Westminster Abbey: a millennium entwined with royalty
LONDON: Westminster Abbey, the setting for King Charles III’s coronation, has been paramount for Britain’s royal family for nearly a millennium.
In the 1040s, King Edward the Confessor built a stone church on the site of a Benedictine monastery founded around 960, in a major enlargement.
Construction began on the imposing Gothic abbey of today under the orders of King Henry III in 1245.
The central London church was designed as a place for the coronation and burial of monarchs.
Coronations
The first documented coronation in the abbey was that of King William I in 1066 – a tradition which has endured throughout the centuries.
Westminster Abbey says Charles will be the 40th reigning monarch crowned in the church.
He will be crowned on the Coronation Chair.
The chair was made in 1300-1301. It enclosed the Stone of Scone or Stone of Destiny, which was used for centuries to crown the kings of Scotland.
The stone was temporarily stolen in an audacious raid by Scottish students in 1950, who accidentally broke it in two.
In 1996, with nationalist sentiment rising, it was symbolically returned to Scotland but it is coming back from Edinburgh Castle to Westminster for the coronation.
Weddings
The church has also been the scene of royal weddings. The first was when King Henry I married Princess Matilda of Scotland on November 11, 1100.
However, most of the weddings have been since World War I.
Charles’s grandparents, prince Albert – later King George VI – and Elizabeth Bowes-Lyon, wed in the abbey in 1923.
And his parents, Queen Elizabeth II and Prince Philip, were married in the abbey in 1947, bringing some royal colour to the post-World War II recovery years.
Charles’s aunt Princess Margaret, and his siblings Princess Anne and Prince Andrew, all got married in the abbey.
Its last royal wedding was that of Charles’s eldest son Prince William, who wed his university sweetheart Kate Middleton in 2011.
Only 14 years earlier in 1997, William attended his mother Diana’s funeral in the abbey following her death in a Paris car crash.
Famous burials
The abbey is the final resting place of 30 kings and queens, starting with King Edward the Confessor. King George II was the last, in 1760.
Around 3,330 people are buried at the abbey, including some of the great figures of British history.
They include Charles Dickens, Geoffrey Chaucer, Samuel Johnson, Rudyard Kipling, Alfred Tennyson, Henry Purcell, William Wilberforce, Laurence Olivier, Thomas Hardy and eight prime ministers.
The ashes of astrophysics giant Stephen Hawking were interred in 2018 between the graves of Isaac Newton and Charles Darwin.
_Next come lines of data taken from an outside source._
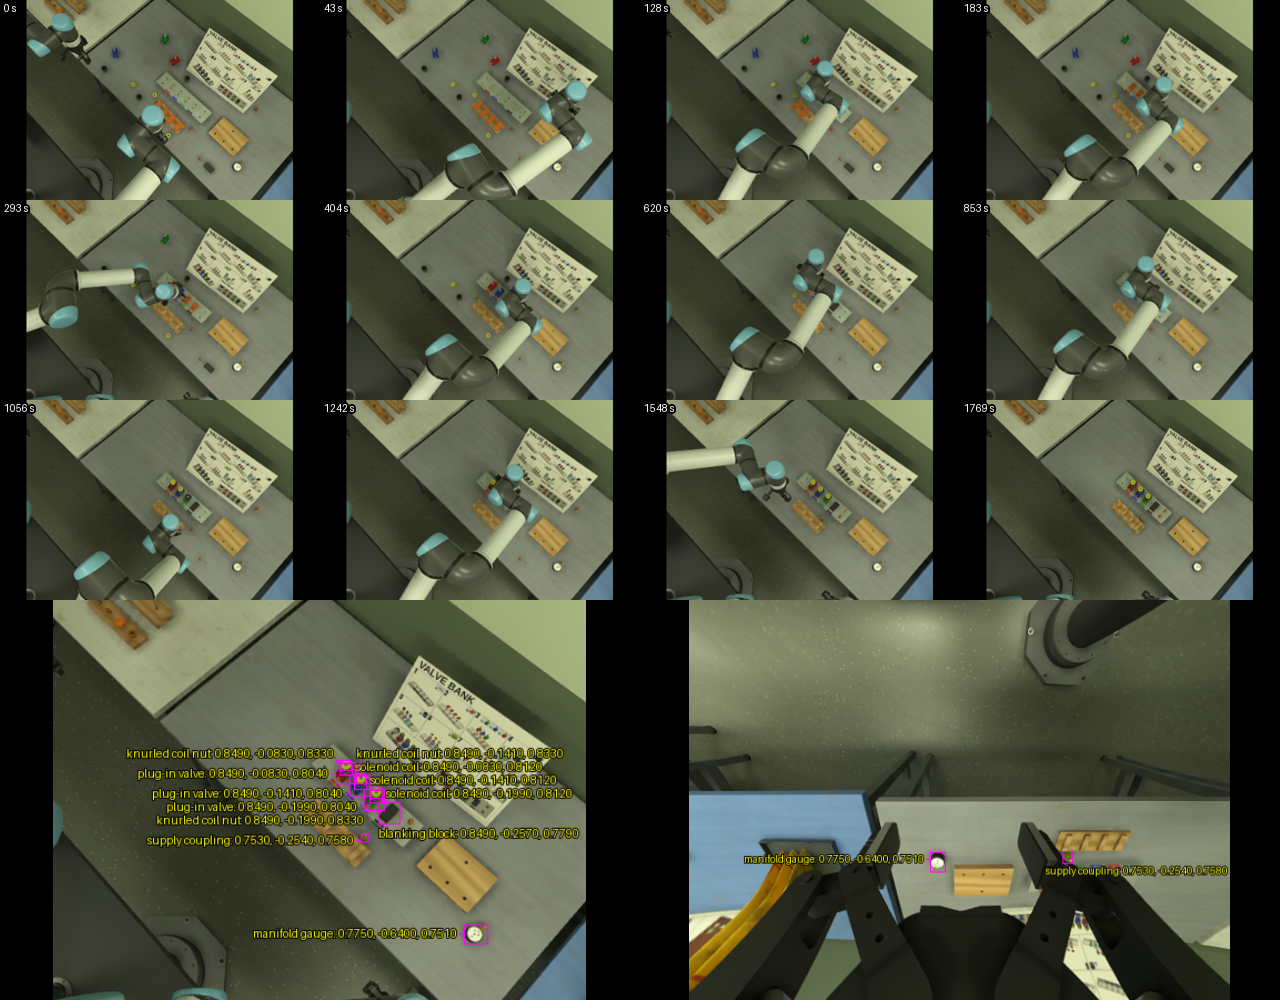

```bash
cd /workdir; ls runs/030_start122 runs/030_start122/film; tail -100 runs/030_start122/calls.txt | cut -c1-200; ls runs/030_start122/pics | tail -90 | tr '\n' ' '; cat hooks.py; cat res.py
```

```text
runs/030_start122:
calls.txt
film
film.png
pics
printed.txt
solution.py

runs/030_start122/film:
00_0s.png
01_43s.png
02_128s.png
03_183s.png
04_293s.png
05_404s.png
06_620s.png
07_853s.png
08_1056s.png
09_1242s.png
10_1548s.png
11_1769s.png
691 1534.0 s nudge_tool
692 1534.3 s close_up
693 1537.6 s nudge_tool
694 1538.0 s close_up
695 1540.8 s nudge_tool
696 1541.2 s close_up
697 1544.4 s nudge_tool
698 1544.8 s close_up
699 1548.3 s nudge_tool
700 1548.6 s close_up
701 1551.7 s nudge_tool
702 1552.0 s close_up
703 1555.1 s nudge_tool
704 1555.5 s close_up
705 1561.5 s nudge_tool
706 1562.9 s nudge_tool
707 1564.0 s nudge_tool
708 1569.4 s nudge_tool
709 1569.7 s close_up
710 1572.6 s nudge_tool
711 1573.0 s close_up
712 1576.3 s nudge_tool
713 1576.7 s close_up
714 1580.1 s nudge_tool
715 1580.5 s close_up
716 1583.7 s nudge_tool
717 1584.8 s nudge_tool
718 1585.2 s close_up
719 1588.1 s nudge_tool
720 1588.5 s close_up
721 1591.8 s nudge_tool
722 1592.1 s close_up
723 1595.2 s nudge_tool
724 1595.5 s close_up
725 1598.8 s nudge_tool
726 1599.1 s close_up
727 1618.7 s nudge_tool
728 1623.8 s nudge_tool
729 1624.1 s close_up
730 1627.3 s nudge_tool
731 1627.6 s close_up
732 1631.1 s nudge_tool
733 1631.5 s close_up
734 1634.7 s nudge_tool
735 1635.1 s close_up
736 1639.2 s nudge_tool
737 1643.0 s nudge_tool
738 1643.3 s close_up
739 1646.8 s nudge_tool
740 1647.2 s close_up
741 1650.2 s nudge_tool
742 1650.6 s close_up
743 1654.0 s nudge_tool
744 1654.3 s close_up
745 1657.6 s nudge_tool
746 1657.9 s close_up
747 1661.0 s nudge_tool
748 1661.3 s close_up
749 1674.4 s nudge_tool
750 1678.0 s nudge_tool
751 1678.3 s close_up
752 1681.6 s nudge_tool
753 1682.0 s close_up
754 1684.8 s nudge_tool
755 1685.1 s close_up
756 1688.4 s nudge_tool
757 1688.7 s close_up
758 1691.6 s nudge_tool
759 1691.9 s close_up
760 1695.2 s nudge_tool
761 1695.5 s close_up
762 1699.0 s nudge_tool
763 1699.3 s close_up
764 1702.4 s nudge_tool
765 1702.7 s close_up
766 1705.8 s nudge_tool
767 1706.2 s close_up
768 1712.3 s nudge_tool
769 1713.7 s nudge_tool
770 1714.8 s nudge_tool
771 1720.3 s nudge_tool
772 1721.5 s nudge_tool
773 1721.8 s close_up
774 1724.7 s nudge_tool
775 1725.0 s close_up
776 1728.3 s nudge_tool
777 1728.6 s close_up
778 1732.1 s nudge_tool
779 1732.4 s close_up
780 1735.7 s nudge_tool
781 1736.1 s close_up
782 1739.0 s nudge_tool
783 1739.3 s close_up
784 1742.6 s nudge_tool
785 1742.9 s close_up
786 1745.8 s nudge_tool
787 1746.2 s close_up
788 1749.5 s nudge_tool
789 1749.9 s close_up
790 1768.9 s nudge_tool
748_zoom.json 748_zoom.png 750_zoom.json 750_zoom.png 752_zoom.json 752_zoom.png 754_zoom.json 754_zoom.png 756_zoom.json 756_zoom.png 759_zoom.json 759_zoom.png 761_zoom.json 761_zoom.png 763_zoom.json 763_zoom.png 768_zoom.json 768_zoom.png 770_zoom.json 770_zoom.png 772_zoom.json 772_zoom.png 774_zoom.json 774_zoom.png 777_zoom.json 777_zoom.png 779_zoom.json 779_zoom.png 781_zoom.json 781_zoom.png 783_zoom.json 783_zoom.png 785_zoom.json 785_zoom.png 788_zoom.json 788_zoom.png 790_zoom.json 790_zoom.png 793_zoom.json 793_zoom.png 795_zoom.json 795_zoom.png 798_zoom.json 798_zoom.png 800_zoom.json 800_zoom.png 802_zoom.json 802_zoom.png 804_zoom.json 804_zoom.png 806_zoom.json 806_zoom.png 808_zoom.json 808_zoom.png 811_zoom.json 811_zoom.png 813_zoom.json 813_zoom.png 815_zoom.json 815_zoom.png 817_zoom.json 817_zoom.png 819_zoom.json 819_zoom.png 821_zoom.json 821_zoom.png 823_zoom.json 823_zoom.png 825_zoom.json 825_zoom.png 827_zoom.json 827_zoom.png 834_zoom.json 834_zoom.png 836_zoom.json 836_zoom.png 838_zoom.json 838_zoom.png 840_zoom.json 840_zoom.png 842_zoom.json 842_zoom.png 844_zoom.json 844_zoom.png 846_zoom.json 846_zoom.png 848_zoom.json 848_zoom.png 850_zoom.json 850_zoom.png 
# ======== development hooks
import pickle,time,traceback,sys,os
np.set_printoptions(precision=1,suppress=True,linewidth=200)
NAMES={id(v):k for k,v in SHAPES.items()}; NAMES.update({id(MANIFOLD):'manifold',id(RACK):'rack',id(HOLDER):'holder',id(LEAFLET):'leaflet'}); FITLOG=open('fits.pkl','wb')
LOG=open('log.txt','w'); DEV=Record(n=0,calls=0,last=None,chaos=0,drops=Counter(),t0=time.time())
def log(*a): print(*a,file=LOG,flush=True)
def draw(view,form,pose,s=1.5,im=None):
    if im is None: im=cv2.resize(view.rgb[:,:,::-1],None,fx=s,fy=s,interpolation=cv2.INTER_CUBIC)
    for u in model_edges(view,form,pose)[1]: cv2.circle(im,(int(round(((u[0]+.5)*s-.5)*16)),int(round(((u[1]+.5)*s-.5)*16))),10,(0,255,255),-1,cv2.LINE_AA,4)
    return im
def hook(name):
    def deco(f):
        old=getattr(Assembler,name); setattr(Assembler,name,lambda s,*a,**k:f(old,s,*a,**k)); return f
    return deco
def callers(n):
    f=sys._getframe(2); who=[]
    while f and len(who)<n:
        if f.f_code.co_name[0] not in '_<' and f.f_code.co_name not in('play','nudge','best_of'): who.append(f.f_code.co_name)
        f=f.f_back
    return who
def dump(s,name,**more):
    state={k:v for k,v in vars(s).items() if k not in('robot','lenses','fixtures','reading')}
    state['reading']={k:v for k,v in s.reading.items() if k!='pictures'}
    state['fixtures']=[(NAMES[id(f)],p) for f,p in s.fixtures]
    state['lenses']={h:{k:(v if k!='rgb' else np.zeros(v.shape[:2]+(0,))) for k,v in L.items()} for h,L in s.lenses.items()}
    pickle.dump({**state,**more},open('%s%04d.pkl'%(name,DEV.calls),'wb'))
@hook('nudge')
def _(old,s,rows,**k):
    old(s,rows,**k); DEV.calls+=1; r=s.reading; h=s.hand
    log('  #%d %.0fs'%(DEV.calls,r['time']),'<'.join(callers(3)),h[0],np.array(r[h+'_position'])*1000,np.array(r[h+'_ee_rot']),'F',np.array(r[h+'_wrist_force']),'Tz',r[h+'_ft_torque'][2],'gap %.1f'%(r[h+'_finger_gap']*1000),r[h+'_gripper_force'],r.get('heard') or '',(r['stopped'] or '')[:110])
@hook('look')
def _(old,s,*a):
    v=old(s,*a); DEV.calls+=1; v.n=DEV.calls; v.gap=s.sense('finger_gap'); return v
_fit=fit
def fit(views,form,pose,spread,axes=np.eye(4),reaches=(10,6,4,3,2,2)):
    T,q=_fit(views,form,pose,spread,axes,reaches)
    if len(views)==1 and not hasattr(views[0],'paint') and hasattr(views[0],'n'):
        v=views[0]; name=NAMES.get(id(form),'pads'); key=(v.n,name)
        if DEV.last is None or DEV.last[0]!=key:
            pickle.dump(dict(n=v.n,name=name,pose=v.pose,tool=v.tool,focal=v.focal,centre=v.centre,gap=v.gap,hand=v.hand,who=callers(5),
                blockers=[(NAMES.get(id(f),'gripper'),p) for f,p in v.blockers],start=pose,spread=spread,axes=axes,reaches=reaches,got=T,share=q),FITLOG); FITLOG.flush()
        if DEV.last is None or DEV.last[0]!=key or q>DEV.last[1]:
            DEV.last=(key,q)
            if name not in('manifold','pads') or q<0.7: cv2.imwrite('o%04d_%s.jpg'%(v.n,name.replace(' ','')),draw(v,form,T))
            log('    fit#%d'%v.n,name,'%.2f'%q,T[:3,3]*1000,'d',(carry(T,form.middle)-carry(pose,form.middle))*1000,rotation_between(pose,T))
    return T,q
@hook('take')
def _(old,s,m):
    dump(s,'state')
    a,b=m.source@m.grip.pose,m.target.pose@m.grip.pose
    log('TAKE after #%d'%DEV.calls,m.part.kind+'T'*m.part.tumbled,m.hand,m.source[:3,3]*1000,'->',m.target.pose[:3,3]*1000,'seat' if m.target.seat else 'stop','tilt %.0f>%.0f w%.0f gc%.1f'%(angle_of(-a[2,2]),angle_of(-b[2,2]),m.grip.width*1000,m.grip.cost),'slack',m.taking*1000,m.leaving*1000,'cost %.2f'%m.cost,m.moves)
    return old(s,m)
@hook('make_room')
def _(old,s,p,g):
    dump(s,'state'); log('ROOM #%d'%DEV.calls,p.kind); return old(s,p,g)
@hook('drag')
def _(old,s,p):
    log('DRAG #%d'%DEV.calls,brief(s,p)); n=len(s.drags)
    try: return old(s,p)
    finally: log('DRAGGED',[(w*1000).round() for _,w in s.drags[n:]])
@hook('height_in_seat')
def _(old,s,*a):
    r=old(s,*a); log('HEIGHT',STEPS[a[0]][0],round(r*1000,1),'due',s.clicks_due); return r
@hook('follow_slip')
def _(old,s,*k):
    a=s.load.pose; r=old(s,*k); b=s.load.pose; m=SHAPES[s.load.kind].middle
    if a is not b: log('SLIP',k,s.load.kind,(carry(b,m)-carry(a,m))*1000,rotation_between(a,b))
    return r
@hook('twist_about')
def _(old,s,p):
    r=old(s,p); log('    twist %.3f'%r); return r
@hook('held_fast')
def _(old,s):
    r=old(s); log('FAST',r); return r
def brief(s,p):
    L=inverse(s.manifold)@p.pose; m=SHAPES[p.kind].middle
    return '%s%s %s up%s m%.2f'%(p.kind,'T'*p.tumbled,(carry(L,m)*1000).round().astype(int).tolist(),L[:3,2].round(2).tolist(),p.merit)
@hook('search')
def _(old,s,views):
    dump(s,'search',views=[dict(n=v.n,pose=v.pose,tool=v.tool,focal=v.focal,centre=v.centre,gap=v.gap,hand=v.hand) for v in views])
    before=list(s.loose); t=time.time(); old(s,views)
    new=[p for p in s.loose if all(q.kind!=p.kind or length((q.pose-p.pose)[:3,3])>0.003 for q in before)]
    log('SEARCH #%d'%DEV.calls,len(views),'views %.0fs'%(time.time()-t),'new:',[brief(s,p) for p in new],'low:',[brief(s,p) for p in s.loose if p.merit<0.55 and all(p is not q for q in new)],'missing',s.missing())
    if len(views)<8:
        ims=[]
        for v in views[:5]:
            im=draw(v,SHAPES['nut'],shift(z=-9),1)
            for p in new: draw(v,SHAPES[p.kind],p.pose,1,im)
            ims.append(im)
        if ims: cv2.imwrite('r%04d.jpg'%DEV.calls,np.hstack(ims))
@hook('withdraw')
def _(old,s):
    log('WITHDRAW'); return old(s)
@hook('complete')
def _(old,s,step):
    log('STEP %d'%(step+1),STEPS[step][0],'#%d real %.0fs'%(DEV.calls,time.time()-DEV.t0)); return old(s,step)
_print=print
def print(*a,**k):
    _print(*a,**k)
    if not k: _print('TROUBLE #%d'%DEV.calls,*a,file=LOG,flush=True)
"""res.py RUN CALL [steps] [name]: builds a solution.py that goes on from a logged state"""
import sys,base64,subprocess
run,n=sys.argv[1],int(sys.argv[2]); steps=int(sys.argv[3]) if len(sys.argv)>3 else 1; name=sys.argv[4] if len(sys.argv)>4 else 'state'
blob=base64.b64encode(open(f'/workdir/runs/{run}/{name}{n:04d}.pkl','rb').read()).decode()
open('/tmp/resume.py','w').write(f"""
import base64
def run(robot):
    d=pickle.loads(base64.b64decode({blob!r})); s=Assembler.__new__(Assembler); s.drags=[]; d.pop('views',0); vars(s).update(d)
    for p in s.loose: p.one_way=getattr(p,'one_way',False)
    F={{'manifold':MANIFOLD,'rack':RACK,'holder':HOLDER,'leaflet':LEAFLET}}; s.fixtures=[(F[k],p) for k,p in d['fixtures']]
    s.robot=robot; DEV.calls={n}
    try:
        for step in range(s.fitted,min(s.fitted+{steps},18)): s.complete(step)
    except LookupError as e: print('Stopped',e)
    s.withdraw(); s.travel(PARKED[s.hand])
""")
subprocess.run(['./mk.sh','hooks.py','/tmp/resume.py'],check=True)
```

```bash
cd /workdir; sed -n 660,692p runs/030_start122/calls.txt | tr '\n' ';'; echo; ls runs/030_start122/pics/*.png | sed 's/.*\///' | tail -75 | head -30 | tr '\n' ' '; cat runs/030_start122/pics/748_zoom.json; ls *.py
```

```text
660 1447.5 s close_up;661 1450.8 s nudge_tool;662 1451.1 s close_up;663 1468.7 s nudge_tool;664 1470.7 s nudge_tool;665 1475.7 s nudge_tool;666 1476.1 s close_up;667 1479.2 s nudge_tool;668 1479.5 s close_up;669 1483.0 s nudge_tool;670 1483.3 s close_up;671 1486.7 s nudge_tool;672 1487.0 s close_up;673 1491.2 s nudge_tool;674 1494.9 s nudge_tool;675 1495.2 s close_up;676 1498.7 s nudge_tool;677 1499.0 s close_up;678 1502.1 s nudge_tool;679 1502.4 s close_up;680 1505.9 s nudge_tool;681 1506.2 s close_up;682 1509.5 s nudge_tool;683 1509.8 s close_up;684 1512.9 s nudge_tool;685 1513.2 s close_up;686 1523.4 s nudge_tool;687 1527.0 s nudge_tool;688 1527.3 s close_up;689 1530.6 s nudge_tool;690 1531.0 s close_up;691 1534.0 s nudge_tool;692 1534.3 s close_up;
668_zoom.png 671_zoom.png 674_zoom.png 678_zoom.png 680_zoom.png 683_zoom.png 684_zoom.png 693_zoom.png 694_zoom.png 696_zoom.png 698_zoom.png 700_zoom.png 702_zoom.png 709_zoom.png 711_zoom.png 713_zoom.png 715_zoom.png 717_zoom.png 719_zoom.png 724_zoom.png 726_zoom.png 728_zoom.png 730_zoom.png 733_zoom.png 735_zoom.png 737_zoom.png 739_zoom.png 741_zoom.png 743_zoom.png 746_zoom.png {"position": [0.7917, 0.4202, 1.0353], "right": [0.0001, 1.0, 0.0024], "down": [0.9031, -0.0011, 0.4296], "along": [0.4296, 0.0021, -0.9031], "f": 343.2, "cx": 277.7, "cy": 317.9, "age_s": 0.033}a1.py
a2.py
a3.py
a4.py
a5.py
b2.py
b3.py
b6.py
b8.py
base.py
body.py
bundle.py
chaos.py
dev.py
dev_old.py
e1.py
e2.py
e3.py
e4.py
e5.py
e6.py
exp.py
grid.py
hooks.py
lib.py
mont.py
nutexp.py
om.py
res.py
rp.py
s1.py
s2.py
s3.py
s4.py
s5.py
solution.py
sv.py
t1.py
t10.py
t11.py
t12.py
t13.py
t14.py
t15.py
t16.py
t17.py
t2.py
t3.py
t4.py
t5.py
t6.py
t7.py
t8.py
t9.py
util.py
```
Other notable personalities have memorials in the abbey, including Jane Austen, Benjamin Britten, Noel Coward, Francis Drake, Edward Elgar, Martin Luther King Jr and Oscar Wilde.
There is a memorial stone to wartime prime minister Winston Churchill inside the west entrance.
It sits near the Tomb of the Unknown Warrior, whose body was brought from continental Europe after World War I. The grave represents all of Britain’s fallen troops.
Queen Elizabeth II and her mother before her left their wedding bouquets on the tomb.
Royal peculiar
The abbey – or to give it its full name, the Collegiate Church of St Peter, Westminster – is a “royal peculiar”, which means it is exempt from any ecclesiastical jurisdiction other than that of the monarch.
The British sovereign is the supreme governor of the Church of England.
The abbey can regularly seat around 2,200 people, though most will not be able to see the coronation due to the screen separating the nave from the choir.
Around 8,250 squeezed in for Queen Elizabeth’s coronation, in specially erected tiers.
Around 2,300 will attend King Charles’ coronation, due to modern health and safety restrictions.
The abbey is still a working church and holds regular services open to the public.